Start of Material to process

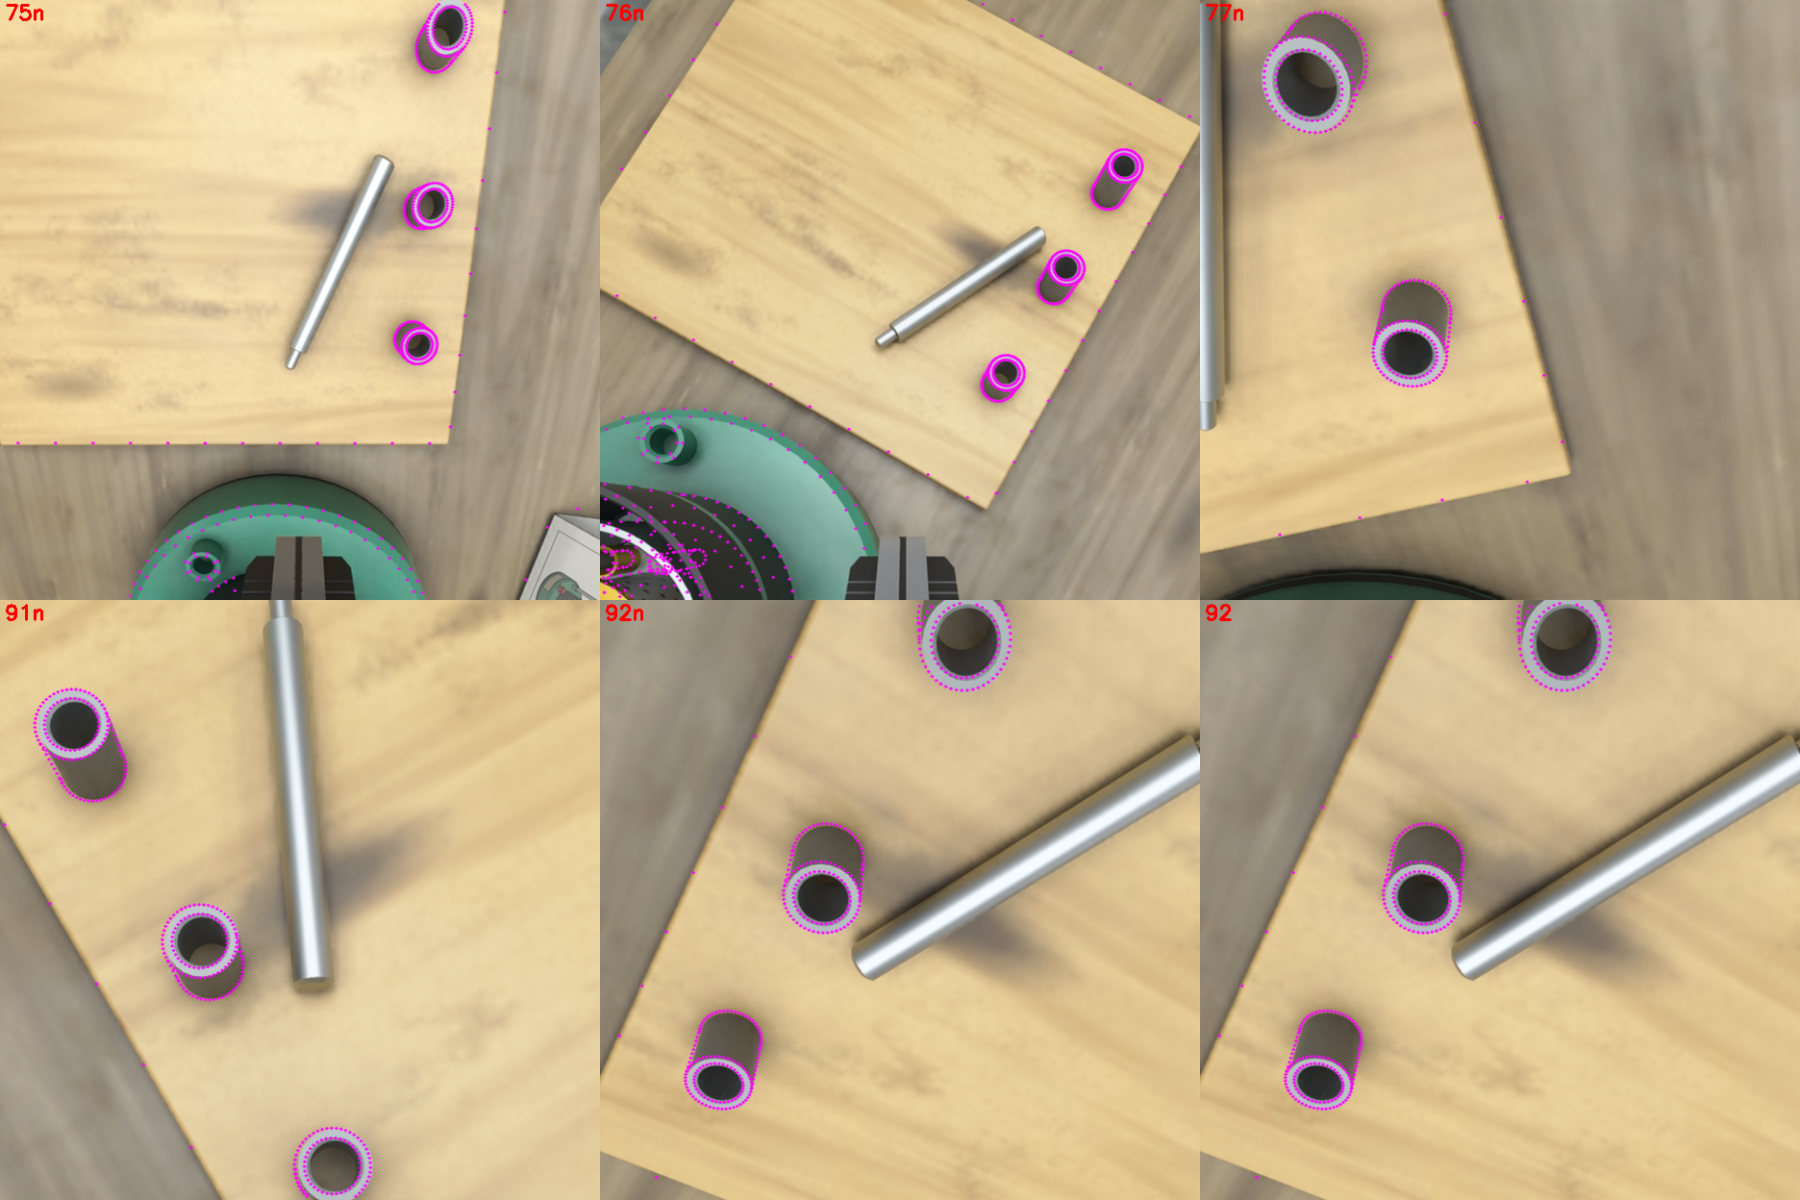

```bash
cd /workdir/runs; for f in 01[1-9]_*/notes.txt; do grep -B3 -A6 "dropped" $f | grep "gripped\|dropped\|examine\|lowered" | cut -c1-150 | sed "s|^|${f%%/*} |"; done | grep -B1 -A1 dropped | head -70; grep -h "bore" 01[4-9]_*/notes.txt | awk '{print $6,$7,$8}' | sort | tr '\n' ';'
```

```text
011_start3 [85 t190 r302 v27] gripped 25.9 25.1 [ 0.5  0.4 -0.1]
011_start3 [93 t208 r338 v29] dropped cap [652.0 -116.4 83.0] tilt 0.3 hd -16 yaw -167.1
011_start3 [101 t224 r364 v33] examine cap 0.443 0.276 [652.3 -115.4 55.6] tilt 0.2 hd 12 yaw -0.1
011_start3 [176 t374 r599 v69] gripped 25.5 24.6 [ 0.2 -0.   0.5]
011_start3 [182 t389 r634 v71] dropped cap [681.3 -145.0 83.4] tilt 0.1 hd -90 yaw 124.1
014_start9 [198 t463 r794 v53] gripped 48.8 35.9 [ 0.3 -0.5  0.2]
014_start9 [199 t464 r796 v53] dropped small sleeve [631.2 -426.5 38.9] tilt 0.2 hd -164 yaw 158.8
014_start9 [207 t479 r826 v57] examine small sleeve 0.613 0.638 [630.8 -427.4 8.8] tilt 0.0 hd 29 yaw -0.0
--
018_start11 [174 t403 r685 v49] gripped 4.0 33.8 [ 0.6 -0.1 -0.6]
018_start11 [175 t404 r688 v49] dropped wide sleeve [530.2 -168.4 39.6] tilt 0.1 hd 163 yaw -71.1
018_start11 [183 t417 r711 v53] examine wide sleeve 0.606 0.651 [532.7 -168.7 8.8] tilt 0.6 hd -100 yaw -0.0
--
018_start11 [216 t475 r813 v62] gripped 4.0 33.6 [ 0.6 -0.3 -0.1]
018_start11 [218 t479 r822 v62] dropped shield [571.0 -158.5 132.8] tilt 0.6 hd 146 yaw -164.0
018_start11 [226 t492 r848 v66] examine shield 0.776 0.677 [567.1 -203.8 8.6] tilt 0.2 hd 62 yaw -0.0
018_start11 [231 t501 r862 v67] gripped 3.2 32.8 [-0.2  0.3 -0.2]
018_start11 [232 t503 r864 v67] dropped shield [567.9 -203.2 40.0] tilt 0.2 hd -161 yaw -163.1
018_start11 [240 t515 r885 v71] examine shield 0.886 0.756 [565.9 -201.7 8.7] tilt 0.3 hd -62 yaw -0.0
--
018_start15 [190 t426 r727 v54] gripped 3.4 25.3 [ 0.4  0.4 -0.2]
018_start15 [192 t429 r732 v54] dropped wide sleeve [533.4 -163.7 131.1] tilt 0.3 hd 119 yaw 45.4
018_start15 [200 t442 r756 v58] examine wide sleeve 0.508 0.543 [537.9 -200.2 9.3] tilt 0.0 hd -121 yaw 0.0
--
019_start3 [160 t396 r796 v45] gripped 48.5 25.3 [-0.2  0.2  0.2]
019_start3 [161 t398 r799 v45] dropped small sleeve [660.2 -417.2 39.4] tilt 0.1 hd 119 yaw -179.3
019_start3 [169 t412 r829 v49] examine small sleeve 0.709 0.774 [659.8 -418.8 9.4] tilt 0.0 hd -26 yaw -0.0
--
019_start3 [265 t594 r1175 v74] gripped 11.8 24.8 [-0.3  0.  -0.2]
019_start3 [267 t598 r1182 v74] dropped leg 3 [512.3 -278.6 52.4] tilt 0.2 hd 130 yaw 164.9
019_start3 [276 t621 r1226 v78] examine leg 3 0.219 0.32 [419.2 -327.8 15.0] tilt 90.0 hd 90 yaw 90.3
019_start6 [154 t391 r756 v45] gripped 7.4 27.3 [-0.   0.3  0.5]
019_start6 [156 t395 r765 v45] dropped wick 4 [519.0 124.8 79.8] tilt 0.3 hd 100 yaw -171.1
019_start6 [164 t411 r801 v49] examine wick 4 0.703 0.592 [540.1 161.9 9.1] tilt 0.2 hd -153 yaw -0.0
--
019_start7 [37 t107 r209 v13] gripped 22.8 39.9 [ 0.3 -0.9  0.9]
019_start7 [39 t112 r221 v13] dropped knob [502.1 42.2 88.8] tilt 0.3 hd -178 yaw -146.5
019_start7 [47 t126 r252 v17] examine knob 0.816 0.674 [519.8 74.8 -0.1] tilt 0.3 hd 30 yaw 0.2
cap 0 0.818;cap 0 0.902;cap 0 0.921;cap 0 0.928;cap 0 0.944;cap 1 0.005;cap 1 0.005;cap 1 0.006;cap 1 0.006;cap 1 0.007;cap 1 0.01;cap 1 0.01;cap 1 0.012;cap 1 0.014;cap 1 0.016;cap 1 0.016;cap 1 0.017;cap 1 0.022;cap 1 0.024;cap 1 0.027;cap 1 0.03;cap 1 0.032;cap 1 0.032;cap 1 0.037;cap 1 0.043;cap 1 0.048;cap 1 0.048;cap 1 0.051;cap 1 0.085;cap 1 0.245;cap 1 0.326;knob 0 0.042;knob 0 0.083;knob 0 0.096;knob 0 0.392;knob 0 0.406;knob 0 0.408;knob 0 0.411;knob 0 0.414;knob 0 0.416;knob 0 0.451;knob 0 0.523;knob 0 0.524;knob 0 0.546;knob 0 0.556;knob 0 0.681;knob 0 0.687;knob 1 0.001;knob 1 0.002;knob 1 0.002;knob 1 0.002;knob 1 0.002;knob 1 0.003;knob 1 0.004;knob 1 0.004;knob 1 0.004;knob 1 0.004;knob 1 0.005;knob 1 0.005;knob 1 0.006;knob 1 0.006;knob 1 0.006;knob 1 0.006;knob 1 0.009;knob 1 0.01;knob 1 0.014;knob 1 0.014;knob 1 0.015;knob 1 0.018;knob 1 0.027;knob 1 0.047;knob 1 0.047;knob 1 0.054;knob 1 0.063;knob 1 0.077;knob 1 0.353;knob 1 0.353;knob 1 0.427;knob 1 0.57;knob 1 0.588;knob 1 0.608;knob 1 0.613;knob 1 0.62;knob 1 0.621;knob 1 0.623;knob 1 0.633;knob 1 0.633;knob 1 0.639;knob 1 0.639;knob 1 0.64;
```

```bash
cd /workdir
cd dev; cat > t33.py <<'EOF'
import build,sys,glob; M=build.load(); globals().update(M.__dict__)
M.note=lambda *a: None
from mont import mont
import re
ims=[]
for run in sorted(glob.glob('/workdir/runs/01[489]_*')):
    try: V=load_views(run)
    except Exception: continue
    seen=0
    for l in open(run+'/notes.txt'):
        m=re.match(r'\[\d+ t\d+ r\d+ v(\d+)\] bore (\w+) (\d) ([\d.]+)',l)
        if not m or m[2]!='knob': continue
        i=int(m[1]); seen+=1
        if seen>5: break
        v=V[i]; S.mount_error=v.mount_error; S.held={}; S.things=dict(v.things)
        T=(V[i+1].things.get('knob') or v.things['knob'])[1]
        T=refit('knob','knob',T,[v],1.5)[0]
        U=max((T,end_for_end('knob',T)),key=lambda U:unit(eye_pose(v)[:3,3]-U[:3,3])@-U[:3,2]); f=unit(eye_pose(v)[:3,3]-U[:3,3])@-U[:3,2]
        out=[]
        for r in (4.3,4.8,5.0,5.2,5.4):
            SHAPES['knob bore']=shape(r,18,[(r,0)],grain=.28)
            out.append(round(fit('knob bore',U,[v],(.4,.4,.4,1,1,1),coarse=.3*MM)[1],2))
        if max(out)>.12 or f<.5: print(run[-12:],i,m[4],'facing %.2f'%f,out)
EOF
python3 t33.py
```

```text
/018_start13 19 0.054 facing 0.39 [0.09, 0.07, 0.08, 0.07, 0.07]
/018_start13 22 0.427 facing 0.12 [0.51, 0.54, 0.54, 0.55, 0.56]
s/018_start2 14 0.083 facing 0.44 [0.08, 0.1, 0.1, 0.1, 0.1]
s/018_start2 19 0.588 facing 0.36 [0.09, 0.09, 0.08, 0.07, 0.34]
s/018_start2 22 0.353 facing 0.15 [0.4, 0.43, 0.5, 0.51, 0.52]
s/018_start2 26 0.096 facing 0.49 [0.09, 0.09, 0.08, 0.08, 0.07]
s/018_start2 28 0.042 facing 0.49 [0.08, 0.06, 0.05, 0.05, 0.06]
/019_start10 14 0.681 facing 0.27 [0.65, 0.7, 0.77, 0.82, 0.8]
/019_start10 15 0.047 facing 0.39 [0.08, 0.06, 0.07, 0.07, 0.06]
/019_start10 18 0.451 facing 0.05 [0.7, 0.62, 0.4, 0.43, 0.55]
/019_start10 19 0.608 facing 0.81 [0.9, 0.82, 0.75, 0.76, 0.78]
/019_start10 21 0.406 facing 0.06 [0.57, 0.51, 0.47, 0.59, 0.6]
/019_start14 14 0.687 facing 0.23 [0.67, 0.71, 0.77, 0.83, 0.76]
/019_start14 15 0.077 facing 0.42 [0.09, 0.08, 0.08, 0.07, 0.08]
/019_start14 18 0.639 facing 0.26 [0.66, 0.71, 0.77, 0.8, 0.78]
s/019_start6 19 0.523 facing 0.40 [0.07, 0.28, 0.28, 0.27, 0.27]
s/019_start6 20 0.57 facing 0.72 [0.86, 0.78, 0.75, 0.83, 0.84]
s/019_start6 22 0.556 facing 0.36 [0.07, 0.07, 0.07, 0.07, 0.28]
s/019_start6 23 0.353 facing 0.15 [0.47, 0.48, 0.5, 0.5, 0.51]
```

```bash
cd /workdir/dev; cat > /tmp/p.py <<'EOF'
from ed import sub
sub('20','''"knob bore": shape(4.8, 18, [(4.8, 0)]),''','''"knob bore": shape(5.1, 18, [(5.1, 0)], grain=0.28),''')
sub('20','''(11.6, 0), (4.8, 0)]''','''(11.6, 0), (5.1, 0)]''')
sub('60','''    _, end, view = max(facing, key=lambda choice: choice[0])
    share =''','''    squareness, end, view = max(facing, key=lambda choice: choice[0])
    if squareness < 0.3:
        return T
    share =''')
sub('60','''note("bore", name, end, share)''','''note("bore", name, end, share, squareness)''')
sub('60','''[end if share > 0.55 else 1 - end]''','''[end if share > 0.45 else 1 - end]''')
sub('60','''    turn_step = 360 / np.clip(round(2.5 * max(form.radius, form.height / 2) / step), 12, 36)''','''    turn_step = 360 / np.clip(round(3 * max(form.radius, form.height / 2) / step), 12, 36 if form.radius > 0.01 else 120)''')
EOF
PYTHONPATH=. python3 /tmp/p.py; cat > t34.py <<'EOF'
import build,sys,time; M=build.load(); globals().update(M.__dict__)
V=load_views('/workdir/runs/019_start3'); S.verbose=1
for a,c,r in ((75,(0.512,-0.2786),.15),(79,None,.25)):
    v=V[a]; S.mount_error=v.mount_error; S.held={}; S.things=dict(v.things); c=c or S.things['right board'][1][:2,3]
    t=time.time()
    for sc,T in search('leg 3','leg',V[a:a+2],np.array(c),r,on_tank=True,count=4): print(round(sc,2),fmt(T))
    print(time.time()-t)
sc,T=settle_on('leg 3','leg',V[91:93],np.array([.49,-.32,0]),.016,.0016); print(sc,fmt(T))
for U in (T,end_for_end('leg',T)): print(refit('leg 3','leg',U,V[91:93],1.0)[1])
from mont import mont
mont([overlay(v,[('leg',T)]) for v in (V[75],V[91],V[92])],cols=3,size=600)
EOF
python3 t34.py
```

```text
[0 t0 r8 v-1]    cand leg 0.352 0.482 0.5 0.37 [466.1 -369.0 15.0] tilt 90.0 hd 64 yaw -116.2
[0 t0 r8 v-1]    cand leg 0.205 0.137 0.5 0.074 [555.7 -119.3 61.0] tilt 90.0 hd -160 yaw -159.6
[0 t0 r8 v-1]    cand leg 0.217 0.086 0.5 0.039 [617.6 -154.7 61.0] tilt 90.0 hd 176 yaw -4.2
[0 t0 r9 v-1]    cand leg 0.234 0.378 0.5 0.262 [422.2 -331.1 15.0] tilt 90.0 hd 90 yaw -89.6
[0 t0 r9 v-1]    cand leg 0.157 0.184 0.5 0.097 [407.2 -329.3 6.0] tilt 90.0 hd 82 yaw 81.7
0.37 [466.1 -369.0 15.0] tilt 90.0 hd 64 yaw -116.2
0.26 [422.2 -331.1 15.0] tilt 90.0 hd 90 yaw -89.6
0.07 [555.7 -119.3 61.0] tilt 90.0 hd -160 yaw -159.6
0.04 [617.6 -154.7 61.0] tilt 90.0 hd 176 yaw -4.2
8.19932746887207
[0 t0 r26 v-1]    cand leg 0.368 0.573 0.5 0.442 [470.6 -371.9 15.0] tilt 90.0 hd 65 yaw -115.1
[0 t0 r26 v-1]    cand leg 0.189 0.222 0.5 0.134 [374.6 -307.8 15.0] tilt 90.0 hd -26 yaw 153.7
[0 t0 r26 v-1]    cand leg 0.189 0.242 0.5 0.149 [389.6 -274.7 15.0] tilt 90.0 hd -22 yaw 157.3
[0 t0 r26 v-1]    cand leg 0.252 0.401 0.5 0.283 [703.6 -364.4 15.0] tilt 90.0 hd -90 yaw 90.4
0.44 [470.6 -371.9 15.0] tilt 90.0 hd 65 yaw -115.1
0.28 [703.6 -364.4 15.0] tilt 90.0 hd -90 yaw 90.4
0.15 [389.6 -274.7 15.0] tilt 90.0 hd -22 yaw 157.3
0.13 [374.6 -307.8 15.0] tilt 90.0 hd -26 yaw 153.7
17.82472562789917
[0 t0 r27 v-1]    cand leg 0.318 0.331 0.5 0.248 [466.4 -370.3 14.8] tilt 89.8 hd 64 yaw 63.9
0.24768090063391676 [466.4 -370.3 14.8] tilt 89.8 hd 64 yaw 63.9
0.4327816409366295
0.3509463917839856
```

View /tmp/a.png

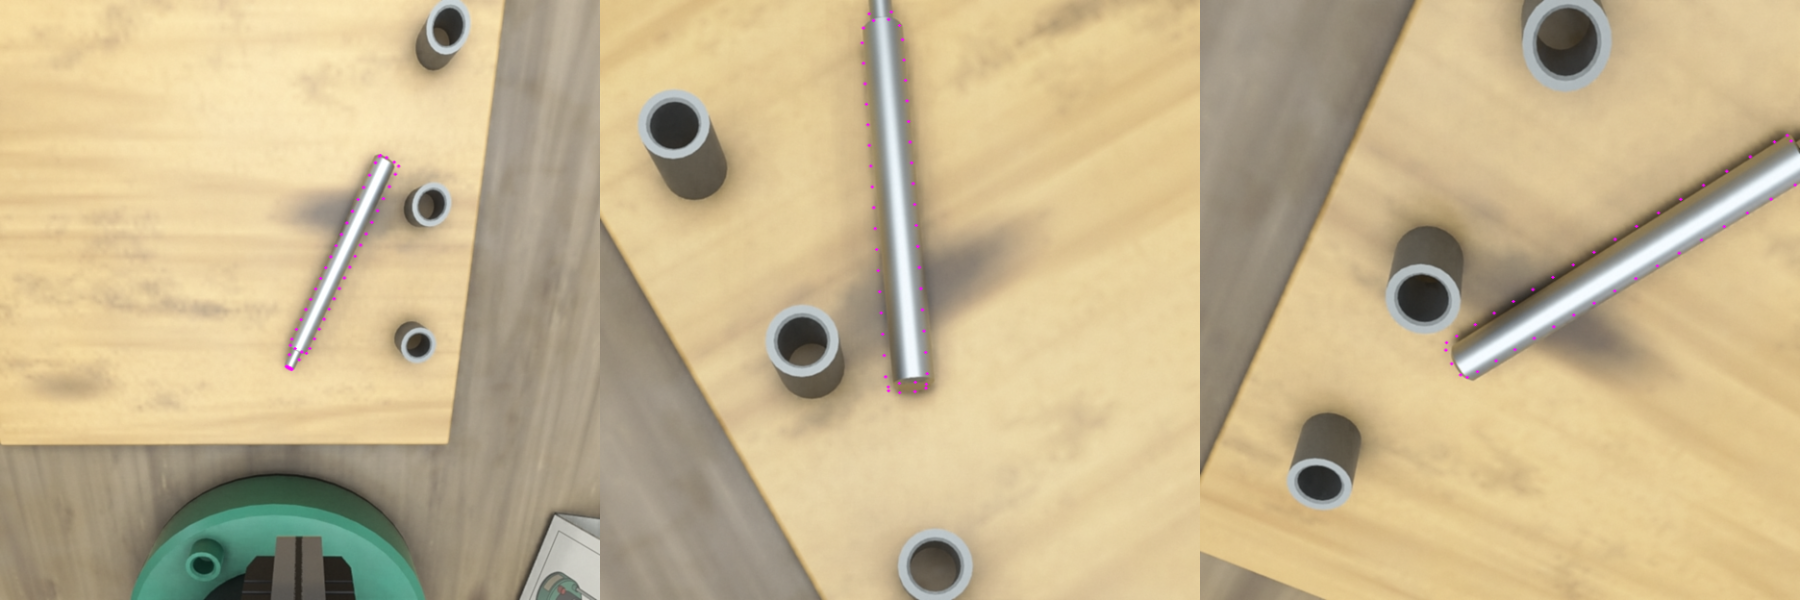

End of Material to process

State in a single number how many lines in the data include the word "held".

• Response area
2